It is all about politics. It should be all about solving the problems of this country. As this blog has reported repeatedly, there is no substantial difference between the only 2 political parties in the United States of America. Both Republicans and Democrats represent the 'ownership' class. All other classes of people that exist in this country are without representation. The 'work' done in congress, at the federal level and in the various state legislatures is to enhance the benefits of the wealthy elite at the expense of the ordinary, every-day people. We all know this to be true. There is actually no debate on the validity of this concept. Government operates for the 'corporate person' and not for the 'flesh & blood person'.
As we examine the current activities at the government level, we see American healthcare (already poor by comparison to standards in the industrialized world) is being decimated by the political actors. Similarly we see the upcoming tax changes as giving tremendously to the wealthy and taking away from everyone else while moving national finances deeper and deeper into debt.
And there can be no doubt that each of the parties, both Democrats and Republicans, are 'war parties'. Trump can't understand why Japan doesn't shoot down North Korean missiles, and Clinton fantasized about 'Russian aggression' in every speech. For both Trump and for Clinton, their vision is delusional and dangerous.

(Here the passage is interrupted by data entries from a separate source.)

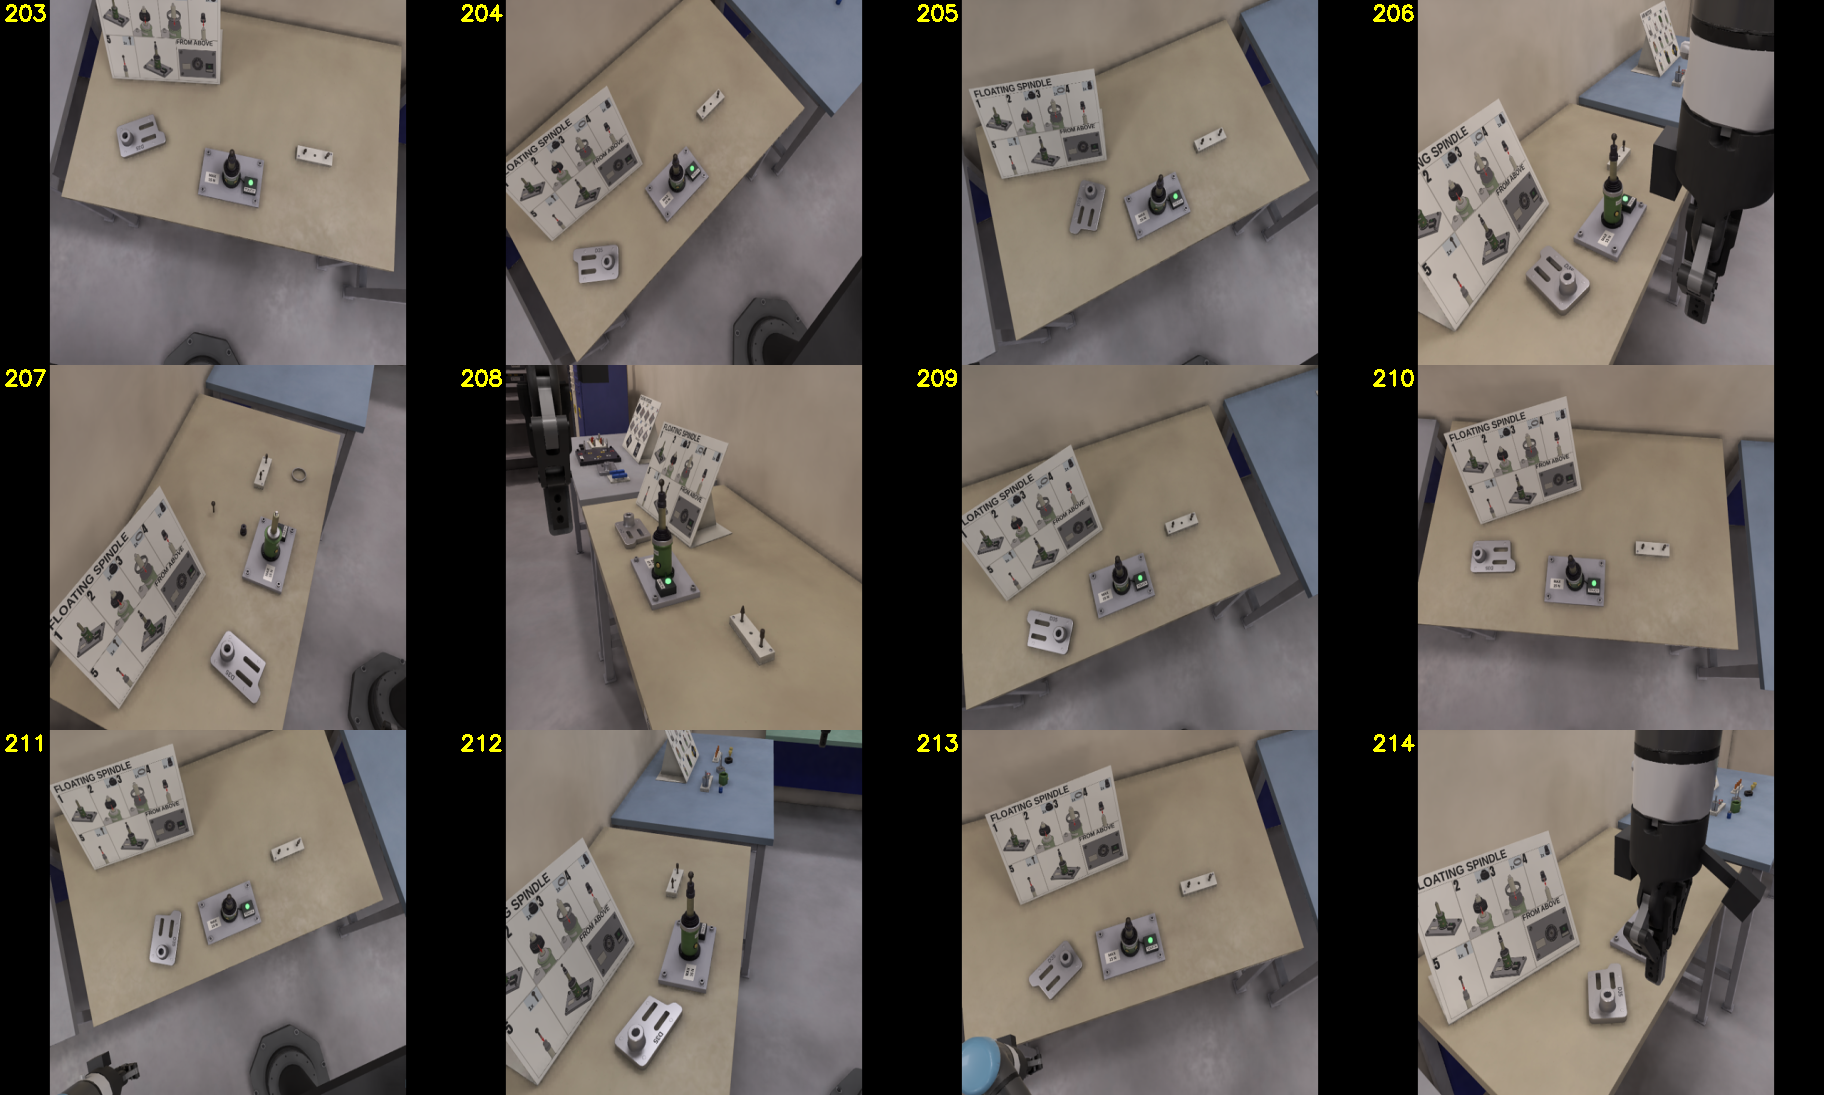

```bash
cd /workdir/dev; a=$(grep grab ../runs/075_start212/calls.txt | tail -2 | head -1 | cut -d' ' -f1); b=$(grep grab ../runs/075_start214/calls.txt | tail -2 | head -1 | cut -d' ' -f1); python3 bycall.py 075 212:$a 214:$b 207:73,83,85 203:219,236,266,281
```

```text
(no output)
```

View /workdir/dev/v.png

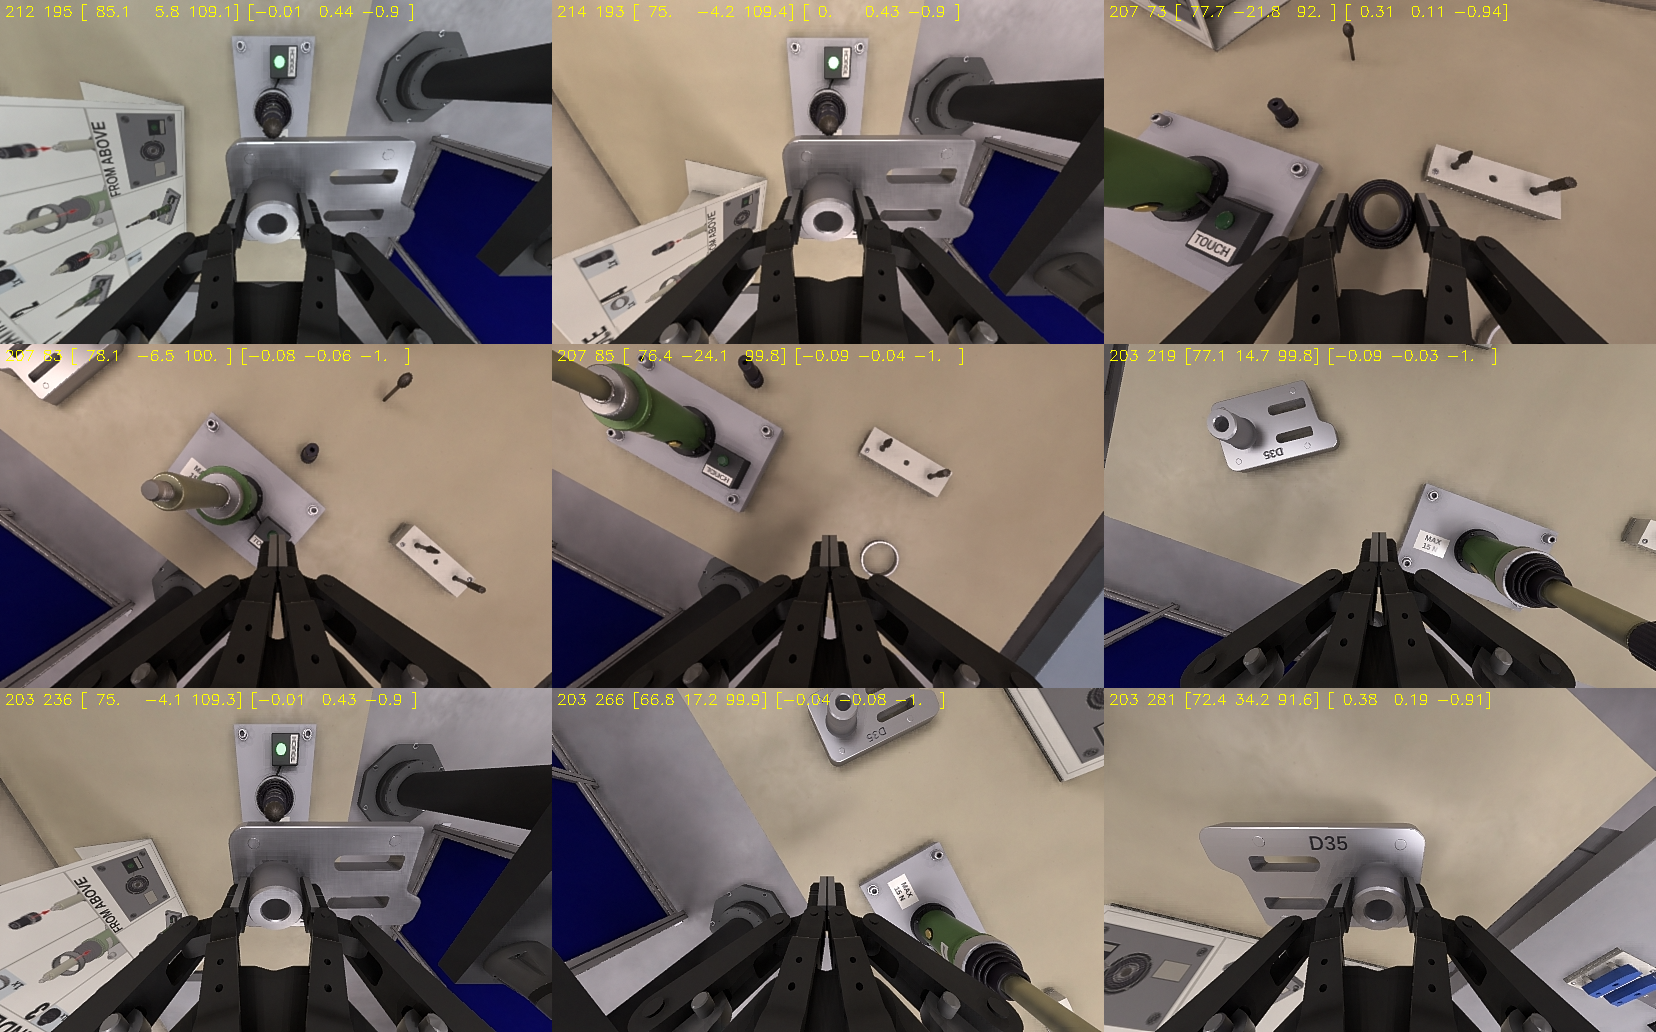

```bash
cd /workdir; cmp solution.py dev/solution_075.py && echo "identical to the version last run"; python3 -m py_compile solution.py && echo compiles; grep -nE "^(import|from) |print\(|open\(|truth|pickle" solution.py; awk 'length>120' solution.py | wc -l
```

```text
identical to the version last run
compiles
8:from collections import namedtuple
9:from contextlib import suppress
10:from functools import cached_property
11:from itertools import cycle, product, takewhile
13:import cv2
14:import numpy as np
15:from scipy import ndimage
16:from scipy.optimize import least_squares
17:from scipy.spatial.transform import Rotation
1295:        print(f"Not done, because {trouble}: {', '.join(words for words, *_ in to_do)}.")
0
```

The common American citizen is nowhere in the political system. The 'minor' political parties have been pushed to the sidelines and made irrelevant by the wealthy who make the rules and pass the laws. "Legal" and/or "Illegal" are whatever the wealthy say they are, and they make changes based on what is convenient for themselves at any particular time... it changes according to their 'whim'.
People who aspire to social progress and national improvement for the American people have been duped into believing in the Democratic party as the solution for America's problems... it is not.
Everyone can easily see that the Democratic party is in deep trouble (the same is often said about the Republican party) and those on the progressive side of the party want to save the party and to revamp it to serve the people of this country. That is not going to happen.
Instead of wasting time and effort with the terrific infighting necessary to attempt altering the Democratic party, those interested in a progressive agenda should put that energy into pushing the Green Party and/or the Peace and Freedom party to the front. Make the Green Party and/or the Peace and Freedom party a force to be dealt with - or the Independent Party...
And, for those not favorable to the Green Party or the Peace and Freedom party, there are other choices -- but forget about rebuilding something that hasn't really worked well, anyhow. Factual history proves only the negatives of the Democratic party (or the Republican party). Our system hasn't functioned. Let's move on in a positive direction.
The polls always show discontent among the population regarding the work in congress, regarding the work of government, and regarding the operation of the entire system. Rather than trying to alter that gigantic negative feeling among the people toward 2 very corrupt political parties, it is better to help those voters to choose something different, something better, something that will work in 'their' favor, something that benefits the whole nation rather than the few at the top.
Let the Democratic party and the Republican party go their own way (which demonstrably is downhill). Let them crash and burn as they deserve.
As a side issue, the media and some in the Democratic party are looking for excuses regarding the Clinton loss in the election and they want to blame Russia. From every angle one looks, the Democratic party has self-destructed. That they didn't offer any alternatives to Republicans is only the starting point of conversation about the current irrelevancy of the Democratic party. That 'Russia' thing is simply an attempt to divert attention and has no real meaning.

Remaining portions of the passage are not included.